Step 7. Encourage everyone to write, regardless of spelling
Writing and spelling are two distinct academic areas. Having students write without worrying about spelling will help them be more confident writers and spellers.
- Provides opportunities for students to write about things that are important to them. Soccer games, video games, field trips, and pets are popular topics.
- These learning opportunities are found throughout the student's day. Play games about writing about new topics.
Step 8. Expose students to written words
The more they are exposed to written words, the more likely they are to internalize the spelling of the word. If you work with specific words, point them out in books, magazines, and online. Underline them with a marker to emphasize that the word they learn is also found "in the real world," if possible.
- Students sometimes enjoy "correcting" spelling mistakes.
- First graders can feel comfortable reading the same stories over and over. In this case, take advantage of this repetition to highlight the different words present in the same story.
Method 2 of 2: Recognize the Early Stages of Writing
Step 1. Know the signs of the precommunicative writing stage
A first grader might be in the precommunicative writing stage, which means they only have a rough idea of the alphabet. They may recognize different letters of the alphabet, but are not aware of words as a visual construction. You may not notice the spaces between the words.
- For children at this stage, continue to teach alphabet shapes and try to expose them to written words by reading aloud to them.
- Never try to correct a child's spelling at this stage of writing.
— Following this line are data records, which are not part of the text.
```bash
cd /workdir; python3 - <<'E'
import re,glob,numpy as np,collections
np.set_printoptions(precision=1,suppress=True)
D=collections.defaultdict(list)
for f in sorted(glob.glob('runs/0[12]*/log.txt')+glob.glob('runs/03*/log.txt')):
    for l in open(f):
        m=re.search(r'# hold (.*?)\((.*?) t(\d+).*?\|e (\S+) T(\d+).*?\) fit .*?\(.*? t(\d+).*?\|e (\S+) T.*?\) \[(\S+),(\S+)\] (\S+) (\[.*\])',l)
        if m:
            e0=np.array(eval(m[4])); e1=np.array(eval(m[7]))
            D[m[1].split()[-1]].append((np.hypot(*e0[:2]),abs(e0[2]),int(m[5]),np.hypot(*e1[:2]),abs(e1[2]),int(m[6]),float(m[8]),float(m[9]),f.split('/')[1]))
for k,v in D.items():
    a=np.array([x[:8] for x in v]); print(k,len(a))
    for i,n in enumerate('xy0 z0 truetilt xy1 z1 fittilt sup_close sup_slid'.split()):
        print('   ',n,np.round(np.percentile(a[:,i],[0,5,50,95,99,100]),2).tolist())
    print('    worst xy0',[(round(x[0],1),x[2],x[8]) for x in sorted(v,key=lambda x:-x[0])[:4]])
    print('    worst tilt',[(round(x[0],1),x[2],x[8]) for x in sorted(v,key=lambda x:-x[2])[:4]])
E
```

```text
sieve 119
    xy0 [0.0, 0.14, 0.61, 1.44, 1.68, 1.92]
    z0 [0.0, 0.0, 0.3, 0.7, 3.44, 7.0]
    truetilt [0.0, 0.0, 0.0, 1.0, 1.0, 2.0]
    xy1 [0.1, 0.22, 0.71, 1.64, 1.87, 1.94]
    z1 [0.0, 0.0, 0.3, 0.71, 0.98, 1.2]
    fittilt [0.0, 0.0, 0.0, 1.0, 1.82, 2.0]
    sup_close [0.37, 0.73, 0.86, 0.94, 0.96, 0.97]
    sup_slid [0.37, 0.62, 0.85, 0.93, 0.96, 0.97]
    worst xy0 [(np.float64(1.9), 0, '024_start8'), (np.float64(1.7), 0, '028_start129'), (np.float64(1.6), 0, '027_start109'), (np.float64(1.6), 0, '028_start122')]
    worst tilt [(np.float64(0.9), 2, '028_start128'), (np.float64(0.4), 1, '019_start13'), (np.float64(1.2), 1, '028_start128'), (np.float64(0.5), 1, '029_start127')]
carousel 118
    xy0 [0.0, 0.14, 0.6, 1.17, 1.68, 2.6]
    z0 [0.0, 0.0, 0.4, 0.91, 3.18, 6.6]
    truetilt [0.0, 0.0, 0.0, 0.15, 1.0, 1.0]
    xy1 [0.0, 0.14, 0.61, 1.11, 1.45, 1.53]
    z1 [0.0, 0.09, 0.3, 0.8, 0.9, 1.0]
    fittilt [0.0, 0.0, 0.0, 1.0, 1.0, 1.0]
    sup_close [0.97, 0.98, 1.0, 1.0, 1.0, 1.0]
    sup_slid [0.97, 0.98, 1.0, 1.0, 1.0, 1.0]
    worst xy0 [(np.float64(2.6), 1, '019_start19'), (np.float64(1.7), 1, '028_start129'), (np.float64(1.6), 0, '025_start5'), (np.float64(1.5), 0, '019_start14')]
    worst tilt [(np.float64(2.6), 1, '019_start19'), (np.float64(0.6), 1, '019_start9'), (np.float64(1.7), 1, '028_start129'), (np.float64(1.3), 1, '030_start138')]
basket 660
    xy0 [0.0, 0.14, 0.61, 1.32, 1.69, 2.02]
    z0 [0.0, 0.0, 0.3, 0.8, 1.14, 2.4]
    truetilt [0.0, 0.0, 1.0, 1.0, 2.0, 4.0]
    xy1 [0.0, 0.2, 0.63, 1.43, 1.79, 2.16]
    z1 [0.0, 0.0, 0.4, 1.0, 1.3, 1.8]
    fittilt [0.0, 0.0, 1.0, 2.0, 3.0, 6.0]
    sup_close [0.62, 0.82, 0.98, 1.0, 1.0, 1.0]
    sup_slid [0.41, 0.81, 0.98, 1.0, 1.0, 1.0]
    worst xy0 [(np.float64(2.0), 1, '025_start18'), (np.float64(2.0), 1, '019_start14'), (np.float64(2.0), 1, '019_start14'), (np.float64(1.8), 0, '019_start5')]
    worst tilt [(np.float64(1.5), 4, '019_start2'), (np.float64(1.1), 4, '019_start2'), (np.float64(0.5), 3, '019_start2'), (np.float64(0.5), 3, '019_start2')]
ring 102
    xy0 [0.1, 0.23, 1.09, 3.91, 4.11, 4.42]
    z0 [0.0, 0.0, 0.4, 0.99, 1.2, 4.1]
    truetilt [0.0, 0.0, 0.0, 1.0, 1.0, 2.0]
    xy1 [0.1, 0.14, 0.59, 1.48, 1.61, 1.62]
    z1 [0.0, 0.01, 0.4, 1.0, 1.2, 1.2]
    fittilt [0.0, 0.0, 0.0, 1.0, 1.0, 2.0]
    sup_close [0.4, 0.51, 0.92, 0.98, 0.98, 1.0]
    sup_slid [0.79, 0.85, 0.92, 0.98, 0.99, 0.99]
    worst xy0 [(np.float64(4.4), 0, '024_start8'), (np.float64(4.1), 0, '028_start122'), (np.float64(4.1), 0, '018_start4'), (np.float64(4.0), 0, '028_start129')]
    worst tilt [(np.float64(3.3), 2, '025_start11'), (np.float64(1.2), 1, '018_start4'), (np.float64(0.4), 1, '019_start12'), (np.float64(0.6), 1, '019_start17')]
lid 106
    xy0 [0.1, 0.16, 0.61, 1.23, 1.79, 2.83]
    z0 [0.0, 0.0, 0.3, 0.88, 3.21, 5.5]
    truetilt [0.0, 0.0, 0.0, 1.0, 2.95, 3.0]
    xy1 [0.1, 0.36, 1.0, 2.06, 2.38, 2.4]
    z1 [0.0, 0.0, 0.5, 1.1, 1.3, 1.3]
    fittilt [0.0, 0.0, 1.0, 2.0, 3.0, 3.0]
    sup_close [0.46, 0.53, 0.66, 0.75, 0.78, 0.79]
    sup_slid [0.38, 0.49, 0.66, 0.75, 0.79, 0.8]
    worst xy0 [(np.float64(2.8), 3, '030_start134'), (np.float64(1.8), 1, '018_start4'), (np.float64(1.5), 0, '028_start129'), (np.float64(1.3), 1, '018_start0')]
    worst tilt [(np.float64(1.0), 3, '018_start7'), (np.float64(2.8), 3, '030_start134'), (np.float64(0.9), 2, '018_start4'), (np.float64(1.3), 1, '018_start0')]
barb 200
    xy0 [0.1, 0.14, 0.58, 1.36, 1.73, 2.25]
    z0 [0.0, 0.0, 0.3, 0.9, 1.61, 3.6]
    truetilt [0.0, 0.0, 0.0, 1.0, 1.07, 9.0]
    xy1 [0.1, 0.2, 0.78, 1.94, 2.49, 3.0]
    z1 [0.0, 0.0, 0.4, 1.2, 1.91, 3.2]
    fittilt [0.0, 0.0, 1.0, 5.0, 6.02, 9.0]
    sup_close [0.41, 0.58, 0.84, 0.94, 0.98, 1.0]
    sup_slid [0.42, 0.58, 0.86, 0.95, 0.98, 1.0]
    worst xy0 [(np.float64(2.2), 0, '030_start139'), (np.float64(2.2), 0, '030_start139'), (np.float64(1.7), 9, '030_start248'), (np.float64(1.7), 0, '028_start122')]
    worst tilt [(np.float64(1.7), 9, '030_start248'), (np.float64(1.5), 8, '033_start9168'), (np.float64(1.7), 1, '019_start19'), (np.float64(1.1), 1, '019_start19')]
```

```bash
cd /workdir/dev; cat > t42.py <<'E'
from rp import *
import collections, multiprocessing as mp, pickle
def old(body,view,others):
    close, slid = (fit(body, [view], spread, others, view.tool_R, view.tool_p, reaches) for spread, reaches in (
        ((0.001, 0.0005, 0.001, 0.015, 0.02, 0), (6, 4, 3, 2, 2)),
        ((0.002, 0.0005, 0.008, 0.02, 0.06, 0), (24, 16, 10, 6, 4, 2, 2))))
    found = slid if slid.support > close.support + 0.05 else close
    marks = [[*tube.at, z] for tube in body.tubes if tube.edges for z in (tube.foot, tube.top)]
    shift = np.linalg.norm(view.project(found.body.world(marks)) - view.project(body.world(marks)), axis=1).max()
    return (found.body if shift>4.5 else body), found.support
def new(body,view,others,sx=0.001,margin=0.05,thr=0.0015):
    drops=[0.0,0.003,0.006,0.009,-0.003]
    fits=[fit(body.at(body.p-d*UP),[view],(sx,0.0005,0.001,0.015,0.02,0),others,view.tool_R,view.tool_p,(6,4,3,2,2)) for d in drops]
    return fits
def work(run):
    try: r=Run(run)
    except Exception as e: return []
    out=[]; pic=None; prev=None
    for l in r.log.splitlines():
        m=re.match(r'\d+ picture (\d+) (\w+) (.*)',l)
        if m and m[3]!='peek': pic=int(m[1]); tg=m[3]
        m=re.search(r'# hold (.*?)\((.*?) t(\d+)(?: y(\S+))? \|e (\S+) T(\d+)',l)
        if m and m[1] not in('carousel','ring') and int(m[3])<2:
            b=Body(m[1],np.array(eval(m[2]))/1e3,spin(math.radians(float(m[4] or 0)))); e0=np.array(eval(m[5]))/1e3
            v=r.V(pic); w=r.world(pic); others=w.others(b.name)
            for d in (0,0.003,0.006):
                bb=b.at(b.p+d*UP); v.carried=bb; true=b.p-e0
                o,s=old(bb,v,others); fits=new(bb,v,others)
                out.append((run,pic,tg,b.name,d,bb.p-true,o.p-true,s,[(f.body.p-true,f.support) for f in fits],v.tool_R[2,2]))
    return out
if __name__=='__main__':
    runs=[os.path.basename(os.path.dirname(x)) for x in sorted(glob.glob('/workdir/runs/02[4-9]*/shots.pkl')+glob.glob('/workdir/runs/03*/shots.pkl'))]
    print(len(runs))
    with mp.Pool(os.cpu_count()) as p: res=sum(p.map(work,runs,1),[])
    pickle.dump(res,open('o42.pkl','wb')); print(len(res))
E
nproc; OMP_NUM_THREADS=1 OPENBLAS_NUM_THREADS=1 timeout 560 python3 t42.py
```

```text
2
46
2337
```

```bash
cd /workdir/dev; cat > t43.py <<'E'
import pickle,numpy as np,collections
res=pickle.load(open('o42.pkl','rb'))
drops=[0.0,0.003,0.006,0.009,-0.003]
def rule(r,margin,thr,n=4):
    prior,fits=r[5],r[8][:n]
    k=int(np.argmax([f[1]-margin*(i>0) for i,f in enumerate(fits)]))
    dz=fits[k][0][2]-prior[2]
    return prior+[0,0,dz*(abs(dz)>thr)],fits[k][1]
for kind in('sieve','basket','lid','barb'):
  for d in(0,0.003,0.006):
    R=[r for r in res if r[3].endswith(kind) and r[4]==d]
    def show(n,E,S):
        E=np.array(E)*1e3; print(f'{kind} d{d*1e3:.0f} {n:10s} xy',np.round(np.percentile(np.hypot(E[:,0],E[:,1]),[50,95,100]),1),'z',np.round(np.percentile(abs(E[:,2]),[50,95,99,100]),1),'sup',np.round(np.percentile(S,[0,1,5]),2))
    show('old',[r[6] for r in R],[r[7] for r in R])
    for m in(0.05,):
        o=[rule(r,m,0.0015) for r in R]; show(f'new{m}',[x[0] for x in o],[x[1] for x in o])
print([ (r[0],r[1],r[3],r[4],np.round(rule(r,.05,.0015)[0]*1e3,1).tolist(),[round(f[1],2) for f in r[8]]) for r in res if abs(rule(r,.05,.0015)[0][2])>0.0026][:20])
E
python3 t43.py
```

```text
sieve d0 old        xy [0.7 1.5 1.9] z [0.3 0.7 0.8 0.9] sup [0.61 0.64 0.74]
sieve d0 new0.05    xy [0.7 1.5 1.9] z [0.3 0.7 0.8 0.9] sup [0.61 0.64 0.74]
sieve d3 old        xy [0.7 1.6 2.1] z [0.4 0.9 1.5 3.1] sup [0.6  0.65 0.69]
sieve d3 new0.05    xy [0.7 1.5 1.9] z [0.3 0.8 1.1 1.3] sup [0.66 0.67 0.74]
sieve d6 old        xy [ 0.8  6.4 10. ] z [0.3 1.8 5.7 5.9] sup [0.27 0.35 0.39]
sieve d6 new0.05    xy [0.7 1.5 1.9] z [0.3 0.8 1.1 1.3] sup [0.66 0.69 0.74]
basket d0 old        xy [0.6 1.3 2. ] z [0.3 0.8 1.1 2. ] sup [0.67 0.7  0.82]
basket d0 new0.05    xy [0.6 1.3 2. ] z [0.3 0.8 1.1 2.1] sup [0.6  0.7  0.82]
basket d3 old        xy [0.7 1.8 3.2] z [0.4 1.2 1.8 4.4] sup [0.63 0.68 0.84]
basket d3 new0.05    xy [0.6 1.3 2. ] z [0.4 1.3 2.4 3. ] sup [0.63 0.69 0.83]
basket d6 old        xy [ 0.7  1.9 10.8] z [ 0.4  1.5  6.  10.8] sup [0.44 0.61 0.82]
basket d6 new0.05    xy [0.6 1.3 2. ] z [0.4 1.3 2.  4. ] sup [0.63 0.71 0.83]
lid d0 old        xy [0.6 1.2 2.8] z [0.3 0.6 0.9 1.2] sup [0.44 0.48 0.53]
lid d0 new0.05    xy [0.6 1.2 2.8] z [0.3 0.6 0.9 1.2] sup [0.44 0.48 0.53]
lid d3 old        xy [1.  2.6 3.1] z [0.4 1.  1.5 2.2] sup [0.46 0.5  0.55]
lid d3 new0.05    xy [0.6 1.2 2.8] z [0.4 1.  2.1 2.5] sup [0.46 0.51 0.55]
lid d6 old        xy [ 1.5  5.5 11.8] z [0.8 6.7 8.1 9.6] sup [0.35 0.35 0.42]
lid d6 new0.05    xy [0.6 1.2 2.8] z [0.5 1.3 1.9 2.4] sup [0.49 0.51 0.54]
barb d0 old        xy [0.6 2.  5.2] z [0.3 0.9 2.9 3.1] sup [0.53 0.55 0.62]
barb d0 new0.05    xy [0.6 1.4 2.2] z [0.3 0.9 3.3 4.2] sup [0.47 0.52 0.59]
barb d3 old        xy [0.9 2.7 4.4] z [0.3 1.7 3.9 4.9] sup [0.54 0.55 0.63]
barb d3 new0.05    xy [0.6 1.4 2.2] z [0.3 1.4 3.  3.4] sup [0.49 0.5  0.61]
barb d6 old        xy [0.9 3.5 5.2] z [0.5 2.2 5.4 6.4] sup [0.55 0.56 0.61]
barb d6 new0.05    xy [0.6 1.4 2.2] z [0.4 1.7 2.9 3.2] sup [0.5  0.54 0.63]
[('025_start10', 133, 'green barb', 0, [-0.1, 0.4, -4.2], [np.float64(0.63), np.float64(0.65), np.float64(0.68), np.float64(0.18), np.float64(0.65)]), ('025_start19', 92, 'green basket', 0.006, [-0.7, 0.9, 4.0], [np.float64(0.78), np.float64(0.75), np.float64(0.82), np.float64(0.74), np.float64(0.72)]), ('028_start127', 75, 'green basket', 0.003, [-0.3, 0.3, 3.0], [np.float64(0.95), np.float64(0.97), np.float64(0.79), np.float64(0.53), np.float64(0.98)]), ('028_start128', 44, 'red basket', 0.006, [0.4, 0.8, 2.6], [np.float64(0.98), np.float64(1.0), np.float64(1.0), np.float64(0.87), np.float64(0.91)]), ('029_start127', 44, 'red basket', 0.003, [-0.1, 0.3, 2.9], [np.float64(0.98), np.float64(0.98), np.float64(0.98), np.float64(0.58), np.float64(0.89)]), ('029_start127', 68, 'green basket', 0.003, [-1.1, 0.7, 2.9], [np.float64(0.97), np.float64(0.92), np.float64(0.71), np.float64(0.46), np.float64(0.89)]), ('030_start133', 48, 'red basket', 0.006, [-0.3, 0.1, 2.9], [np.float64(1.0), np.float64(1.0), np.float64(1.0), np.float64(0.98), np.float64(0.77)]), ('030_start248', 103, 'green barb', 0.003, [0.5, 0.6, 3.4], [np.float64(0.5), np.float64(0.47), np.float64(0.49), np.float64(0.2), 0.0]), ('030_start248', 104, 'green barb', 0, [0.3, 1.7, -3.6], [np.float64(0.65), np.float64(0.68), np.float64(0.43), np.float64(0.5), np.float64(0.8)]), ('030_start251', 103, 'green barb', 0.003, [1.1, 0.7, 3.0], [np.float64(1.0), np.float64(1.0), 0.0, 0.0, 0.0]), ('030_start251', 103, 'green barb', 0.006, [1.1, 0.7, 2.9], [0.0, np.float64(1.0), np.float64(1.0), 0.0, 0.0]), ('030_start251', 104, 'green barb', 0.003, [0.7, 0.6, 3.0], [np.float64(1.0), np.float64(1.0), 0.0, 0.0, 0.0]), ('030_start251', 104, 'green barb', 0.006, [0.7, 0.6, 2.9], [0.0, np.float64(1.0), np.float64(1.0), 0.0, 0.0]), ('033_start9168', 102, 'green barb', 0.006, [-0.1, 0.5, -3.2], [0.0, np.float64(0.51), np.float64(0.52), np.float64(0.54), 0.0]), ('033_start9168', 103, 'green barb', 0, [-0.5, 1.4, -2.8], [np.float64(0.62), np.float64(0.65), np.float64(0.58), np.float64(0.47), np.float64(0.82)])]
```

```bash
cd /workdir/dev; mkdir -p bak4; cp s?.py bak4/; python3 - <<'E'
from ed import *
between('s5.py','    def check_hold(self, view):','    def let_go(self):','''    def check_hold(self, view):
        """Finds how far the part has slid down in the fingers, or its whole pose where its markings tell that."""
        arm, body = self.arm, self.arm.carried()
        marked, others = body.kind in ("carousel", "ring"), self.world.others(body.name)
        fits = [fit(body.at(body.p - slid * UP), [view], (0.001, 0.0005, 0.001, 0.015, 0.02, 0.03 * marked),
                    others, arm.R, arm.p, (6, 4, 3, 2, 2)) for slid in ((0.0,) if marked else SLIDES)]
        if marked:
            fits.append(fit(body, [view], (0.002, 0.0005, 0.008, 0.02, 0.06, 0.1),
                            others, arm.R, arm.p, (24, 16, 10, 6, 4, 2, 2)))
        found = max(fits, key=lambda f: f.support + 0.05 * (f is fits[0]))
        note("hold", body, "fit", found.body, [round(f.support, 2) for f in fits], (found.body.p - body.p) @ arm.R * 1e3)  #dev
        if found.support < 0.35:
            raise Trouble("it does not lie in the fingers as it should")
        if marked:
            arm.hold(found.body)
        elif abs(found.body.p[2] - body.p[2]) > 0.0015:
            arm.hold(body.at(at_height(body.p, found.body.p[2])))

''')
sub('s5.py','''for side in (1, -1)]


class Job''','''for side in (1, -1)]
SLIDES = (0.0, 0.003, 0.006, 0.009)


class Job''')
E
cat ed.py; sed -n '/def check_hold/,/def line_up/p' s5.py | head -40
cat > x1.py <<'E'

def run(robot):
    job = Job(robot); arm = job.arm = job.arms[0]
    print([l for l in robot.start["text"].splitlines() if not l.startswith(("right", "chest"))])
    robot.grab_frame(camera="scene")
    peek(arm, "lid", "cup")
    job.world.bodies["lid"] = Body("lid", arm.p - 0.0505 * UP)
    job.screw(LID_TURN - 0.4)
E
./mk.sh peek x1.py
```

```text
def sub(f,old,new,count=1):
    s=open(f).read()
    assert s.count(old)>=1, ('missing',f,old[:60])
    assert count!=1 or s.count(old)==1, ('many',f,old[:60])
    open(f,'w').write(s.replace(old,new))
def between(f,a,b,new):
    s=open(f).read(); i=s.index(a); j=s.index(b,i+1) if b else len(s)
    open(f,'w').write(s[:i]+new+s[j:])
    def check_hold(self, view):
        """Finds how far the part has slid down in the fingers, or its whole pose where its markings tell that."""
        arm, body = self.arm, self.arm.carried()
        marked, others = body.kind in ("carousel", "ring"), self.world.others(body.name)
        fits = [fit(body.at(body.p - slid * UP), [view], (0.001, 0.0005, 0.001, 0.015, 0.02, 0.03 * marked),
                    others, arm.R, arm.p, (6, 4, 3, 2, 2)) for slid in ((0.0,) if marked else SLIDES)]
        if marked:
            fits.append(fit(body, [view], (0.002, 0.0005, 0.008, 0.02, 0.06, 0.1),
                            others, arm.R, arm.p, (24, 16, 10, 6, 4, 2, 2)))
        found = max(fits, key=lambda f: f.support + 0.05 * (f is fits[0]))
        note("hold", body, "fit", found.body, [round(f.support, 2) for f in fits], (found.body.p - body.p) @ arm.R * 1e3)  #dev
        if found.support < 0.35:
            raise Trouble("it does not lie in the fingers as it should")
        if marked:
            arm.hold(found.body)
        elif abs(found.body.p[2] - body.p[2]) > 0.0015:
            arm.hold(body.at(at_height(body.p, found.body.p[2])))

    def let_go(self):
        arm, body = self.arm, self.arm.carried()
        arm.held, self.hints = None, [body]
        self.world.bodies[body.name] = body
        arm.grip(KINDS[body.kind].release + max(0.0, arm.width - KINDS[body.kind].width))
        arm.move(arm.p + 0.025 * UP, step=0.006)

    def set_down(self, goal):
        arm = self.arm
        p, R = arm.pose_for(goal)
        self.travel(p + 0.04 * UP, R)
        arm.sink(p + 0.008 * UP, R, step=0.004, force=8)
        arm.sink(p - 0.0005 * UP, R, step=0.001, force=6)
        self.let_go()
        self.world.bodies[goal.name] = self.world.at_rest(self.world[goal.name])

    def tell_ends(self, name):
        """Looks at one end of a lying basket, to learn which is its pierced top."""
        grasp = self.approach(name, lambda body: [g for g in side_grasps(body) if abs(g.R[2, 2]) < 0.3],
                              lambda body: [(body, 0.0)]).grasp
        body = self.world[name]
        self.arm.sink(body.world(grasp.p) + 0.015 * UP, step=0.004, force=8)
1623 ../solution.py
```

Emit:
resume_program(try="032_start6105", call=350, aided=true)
Step 2. Learn about the semi-phonetic writing stage
In first grade, some children will be in the semi-phonetic stage of reading. This means that they make connections between the sound of words and the sound of a letter or two within the word. Words could be abbreviated a lot, like using T or S for "toad."
- The word you try to spell first could be your name, or the M for Mom or the P for Dad.
- The child's ability to segment or separate the different sounds in a word may still be emerging.
- Encourage your child to write frequently, no matter how difficult the word is to read. Don't worry about spelling at this stage, but provide help if the child is open.
Step 3. Understand the phonetic spelling stage
This is a common stage in first graders, a spelling stage that assumes basic knowledge of the alphabet and understands that words and sounds are connected. A child who spells at this stage might use "made up" spelling patterns based on the sound of the word. Children at this level will be more interested in learning correct spelling. Provide well-spelled word models and start encouraging them to think about how to spell the words on their own. This is a wonderful time to help a child with spelling.
- Some examples of made-up spellings might be "aba" for "water", "dopa" for "clothes", and so on.
- Another thing you might notice is that the child begins to recognize initial patterns in words, rhythms, and similar sounds.
Step 4. Learn more about the transitional spelling stage
Some first graders may be in this stage. Here, the student will have an emerging reading skill and will recognize many words. He begins to understand that sounds are represented by combinations of letters, and that words can be plural or modified in other ways by suffixes and prefixes.
- Being patient with mistakes at this stage is essential. Words may be more difficult to understand than a phonetic speller, but a child's spelling errors are based on an inadequate understanding of spelling patterns. Keep teaching patterns that make up good spelling.
- Teach your child to laugh at spelling inconsistencies. You can also teach correct spelling reminders at this stage, such as "m" before "b" or "n" before "v."